Saturday, January 3, 2009

How is it possible?

Really, how is it possible that a child who barely knows how to talk can shout "Mommy" a thousand times a minute with the intensity of someone trying to warn another person not to step in front of a speeding train?

Thursday, January 1, 2009

What do you mean I can't have him?


Born 6 weeks early to someone who days before delivering was sobbing to the dogs (again, the dog nut thing) about how sorry she was for what she was about to do to them, Keenan made his arrival. It was the best damn thing that could have happened.

To say that I was shocked that I was pregnant was an understatement. To say that I had a VERY difficult time accepting that I was pregnant was a gross understatement. To say that I was looking forward to welcoming my new bundle was...well, you get the picture. There was no excitement leading up to his birth...just apprehension and a feeling that well, I had made my bed.... I was journaling awful things soon before his birth about regretting my decision to keep him. And no, I am not one of those people that is shocked pregnant people think that way or am ashamed to admit that I did. It's not all that uncommon. Even in the best of circumstances having a child is a universe altering, planet aligning experience for anyone. Others have thought those things...they just may not admit that they have for the sake of not wanting to seem like a "bad mother".

So when Keenan came out and was whisked immediately to the NICU after what seemed like an eternity to his first cry, I was just glad the whole ordeal of birth was over. In those moments waiting for him to cry I remember my mother asking me "you're not worried are you?" and I said "No, I know he's going to be alright". Do I believe that was a mother's intuition kicking in...hell no! I was exhausted after a full 24 hours of labor and a grueling birth experience the details of which I won't share because people who may not have already had children may read this post. I was relieved he was out. I wanted to see him but the concept of having this little human in the world that had just come out of me hadn't really registered yet.

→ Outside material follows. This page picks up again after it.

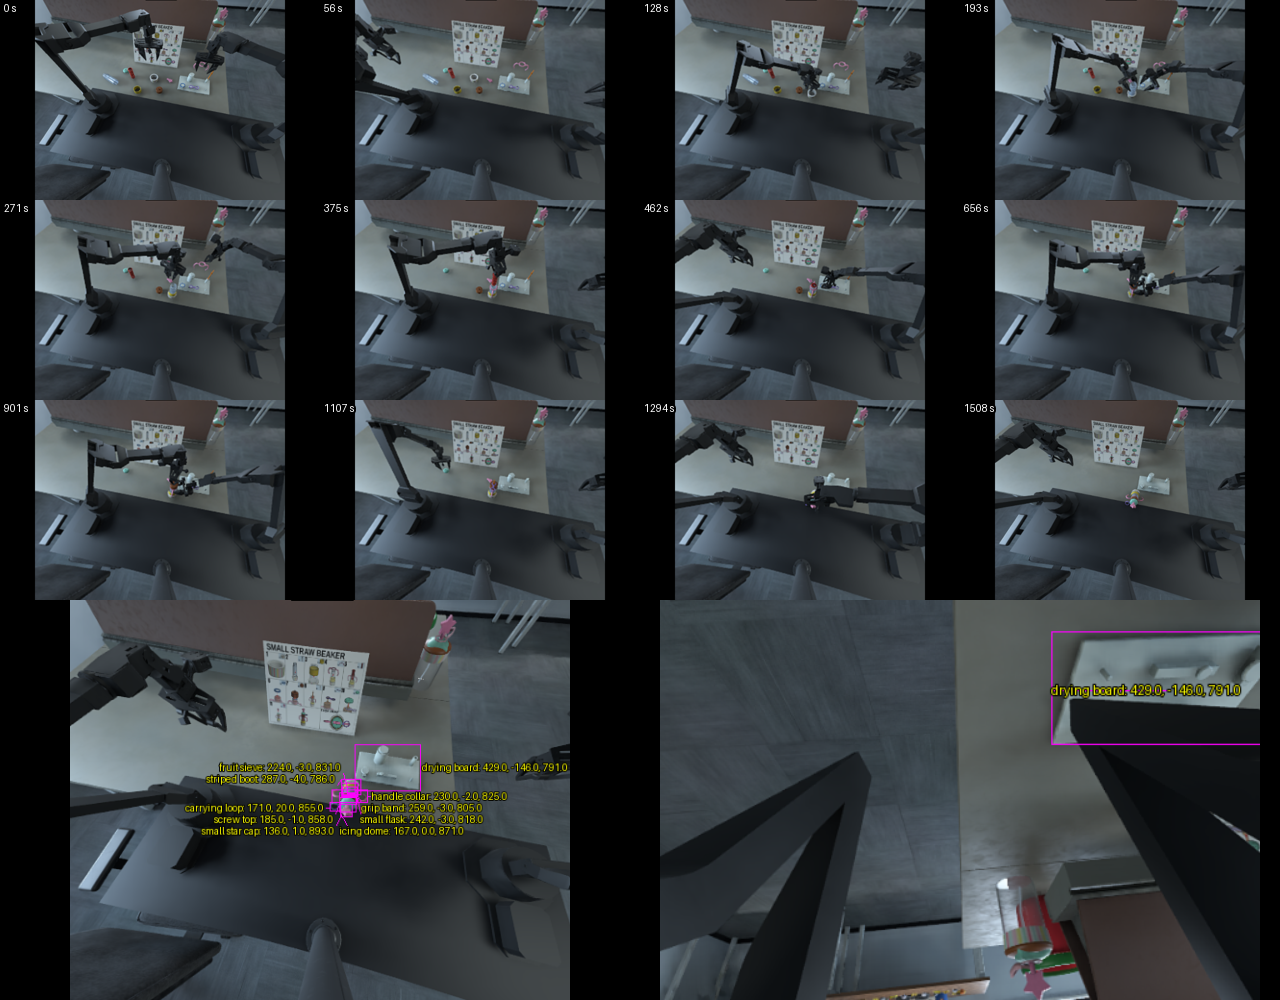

As it turns out, his lungs were healthy, he was an impressive 5 lbs, 4 ozs for being a 34 weeker and he was able to maintain his body temperature well. He needed antibiotics because I ran a fever but was overall ok. After the fourth day in the NICU he became what the nurses call a "feeder and a grower". Ahh, but therein lied the problem. The poor thing was too pooped to eat. So, he got the feeding tube. So with all of that why in the world would his early birth be the best thing that could have happened? Because I believe it's basic animal instinct that when denied access to something it intensifies your craving for it. And that's what it did. That inability to take him home right away awakened a fiercely intense feeling of maternal protectiveness. One in which I knew from that moment on every action of my being would be for the purpose of protecting that little tiny baby. And I would be damned if I wasn't going to be there every day for every feeding (until the nurses made me promise to skip the middle of the night feeding). That was that. I was in love. I can happily report that nothing in my life has made me happier and I don't regret now for a single second that I chose to bring him into this world.